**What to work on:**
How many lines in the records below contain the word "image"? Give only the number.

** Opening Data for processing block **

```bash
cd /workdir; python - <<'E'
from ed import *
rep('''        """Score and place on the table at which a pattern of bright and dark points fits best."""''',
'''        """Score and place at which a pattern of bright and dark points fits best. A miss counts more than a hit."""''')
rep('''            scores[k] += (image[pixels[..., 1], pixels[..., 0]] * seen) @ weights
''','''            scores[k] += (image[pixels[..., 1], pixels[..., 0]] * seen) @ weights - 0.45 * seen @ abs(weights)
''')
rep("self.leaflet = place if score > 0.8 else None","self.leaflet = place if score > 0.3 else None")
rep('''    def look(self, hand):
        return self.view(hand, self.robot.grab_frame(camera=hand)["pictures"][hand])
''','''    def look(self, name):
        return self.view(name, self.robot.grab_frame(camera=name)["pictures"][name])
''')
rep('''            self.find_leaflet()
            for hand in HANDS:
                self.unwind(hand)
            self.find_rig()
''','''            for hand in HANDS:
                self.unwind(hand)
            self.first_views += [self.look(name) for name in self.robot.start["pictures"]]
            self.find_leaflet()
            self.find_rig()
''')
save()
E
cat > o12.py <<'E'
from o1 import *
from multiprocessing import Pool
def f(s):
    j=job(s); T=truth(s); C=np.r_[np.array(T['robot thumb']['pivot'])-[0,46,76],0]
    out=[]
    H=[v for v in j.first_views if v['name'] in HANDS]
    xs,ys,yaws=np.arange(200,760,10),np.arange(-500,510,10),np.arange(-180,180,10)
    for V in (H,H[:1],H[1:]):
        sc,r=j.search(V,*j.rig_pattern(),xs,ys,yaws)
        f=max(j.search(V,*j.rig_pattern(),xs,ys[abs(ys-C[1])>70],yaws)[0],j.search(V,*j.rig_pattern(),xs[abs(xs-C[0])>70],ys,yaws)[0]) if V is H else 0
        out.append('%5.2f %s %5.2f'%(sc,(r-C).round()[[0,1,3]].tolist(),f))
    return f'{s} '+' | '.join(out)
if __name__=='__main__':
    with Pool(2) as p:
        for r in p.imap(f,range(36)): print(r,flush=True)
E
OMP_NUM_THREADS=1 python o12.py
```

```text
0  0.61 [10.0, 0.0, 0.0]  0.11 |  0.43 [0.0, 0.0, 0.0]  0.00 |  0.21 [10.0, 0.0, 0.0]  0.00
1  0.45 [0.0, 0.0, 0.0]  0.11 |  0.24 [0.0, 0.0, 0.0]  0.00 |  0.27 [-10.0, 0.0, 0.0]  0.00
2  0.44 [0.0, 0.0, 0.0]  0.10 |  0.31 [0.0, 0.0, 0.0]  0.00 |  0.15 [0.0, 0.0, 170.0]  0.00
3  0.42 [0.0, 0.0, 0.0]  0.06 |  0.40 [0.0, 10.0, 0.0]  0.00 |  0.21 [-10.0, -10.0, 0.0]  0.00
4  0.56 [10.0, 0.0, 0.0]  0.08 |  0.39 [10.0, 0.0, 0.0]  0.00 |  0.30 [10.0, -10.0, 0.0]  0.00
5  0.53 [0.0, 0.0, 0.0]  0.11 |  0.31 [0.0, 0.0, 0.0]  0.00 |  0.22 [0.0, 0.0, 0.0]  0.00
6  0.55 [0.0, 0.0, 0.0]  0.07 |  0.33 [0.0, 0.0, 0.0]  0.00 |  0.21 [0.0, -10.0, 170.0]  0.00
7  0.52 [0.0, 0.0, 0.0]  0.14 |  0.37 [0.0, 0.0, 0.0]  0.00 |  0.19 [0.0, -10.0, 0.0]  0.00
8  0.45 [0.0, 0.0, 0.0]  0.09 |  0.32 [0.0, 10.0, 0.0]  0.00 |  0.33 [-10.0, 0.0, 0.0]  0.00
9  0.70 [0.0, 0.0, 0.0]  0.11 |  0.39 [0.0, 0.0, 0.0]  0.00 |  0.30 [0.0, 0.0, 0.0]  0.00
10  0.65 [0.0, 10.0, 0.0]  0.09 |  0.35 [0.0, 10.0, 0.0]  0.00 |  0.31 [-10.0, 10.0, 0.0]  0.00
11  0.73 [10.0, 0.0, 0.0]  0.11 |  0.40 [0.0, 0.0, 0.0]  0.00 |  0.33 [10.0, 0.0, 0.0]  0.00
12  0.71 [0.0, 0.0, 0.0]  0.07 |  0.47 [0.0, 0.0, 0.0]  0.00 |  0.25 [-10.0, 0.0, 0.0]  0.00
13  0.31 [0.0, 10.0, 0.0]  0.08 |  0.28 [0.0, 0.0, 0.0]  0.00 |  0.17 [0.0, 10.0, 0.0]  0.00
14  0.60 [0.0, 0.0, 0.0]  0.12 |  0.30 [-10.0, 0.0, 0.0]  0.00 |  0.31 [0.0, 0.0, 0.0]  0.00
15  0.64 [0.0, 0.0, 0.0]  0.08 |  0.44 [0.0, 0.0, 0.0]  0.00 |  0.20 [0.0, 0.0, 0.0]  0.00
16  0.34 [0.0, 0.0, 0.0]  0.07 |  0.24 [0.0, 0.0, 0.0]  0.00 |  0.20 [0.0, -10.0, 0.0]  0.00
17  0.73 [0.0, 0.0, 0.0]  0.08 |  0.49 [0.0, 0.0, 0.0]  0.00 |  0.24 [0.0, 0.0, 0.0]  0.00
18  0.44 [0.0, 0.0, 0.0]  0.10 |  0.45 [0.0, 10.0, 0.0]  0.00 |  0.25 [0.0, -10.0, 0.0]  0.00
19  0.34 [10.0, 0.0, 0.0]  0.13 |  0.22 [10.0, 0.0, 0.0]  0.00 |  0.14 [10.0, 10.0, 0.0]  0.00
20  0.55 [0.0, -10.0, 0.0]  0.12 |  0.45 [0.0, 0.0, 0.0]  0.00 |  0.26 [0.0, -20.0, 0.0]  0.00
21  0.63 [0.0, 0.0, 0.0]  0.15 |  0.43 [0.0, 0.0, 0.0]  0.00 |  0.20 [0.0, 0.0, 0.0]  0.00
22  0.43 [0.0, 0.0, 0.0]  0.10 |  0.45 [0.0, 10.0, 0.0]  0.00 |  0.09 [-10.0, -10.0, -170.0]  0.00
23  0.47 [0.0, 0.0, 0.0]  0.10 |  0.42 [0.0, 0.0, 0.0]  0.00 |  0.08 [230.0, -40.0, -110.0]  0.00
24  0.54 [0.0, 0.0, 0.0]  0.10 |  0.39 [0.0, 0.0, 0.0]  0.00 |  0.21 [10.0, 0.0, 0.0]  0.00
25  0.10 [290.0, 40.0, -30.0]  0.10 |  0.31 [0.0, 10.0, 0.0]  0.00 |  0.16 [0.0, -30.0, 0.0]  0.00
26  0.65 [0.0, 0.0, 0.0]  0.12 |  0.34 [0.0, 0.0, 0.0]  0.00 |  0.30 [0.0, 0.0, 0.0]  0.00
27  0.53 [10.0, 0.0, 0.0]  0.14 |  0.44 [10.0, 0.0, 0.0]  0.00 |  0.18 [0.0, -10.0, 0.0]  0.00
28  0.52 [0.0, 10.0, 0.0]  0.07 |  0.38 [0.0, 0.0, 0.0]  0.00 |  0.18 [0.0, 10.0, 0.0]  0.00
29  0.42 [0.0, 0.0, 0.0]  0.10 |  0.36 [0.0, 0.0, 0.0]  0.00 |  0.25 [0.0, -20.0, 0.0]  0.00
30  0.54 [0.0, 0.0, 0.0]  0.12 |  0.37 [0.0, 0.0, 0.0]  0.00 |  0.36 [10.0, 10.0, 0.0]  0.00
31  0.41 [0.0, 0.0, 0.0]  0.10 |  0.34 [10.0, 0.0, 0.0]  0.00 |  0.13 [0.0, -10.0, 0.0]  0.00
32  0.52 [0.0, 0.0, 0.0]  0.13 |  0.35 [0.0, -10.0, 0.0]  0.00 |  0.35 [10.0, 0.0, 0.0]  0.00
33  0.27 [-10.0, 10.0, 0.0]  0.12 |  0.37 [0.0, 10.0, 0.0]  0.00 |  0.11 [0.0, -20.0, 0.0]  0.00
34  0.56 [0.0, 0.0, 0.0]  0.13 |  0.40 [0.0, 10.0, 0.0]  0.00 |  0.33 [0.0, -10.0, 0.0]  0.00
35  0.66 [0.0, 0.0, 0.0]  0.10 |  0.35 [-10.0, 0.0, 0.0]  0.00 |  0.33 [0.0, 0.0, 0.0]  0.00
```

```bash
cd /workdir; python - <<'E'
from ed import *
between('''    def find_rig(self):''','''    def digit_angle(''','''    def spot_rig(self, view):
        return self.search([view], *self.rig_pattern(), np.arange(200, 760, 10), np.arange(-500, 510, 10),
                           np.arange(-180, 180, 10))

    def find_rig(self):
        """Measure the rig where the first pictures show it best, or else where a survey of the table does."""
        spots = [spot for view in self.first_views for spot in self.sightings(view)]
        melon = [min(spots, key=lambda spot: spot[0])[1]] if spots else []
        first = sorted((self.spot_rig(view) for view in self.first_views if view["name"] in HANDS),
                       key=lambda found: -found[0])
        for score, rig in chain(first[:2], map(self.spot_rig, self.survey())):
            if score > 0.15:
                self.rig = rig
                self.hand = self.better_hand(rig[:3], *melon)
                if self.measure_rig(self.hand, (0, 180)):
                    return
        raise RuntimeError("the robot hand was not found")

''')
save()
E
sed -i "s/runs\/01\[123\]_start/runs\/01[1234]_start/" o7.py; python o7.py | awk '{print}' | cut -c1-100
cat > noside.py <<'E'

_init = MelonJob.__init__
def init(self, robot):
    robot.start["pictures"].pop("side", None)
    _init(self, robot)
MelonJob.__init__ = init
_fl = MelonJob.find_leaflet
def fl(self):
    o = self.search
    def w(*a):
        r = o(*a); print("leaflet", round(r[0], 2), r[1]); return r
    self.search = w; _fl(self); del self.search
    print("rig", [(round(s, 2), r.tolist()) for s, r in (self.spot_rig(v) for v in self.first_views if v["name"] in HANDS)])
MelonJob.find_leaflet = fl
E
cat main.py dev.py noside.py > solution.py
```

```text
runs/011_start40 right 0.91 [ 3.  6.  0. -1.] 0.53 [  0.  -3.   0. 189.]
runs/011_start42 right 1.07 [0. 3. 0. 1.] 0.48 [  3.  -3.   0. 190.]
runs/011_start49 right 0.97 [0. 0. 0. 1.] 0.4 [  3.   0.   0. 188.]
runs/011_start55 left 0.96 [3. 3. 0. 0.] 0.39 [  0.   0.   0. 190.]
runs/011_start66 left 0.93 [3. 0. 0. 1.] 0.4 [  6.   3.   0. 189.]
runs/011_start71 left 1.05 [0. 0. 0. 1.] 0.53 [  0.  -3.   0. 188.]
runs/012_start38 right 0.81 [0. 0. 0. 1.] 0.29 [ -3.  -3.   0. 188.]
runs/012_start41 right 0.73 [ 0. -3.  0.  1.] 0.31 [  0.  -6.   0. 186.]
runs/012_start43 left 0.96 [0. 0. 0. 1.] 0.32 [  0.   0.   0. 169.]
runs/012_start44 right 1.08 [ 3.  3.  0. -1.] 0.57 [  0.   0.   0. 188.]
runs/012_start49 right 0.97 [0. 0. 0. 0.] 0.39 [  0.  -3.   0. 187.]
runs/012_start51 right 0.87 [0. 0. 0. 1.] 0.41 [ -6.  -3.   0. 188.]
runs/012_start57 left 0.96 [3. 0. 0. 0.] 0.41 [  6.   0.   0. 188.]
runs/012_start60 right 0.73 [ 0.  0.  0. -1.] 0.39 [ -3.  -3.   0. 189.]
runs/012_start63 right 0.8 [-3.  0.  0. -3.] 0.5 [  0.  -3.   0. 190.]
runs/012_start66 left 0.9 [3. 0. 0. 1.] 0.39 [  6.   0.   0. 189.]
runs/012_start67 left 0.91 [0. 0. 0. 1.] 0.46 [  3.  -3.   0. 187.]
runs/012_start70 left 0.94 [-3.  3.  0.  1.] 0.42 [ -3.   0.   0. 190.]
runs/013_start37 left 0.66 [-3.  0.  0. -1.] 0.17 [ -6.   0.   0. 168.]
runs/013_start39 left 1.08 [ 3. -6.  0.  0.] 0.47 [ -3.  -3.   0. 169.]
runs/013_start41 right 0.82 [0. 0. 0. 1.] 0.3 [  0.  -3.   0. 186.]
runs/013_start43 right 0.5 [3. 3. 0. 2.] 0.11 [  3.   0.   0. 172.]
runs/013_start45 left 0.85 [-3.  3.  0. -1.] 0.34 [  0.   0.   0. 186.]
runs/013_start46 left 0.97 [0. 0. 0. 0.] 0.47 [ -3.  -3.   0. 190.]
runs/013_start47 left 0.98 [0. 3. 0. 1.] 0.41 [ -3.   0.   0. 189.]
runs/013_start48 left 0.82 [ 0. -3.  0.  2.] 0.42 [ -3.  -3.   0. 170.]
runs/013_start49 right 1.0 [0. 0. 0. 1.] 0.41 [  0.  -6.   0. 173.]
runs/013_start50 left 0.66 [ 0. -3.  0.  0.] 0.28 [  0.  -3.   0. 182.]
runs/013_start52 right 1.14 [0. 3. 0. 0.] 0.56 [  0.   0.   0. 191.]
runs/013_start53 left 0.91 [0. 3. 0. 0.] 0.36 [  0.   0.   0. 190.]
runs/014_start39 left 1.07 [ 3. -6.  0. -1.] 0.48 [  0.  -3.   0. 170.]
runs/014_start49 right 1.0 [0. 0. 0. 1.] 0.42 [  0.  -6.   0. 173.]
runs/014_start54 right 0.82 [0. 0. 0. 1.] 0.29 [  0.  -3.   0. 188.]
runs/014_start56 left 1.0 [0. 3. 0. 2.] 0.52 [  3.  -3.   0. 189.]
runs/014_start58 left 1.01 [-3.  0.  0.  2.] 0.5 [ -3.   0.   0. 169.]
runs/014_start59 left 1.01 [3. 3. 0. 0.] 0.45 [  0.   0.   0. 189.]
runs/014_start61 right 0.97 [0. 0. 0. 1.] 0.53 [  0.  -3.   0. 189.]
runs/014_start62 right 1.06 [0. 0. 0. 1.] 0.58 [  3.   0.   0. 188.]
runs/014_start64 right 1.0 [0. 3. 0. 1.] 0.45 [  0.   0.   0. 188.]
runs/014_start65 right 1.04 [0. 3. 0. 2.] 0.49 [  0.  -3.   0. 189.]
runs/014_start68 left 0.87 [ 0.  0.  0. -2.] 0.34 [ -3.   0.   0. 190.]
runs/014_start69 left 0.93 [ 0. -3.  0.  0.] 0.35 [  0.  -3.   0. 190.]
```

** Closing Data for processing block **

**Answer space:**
2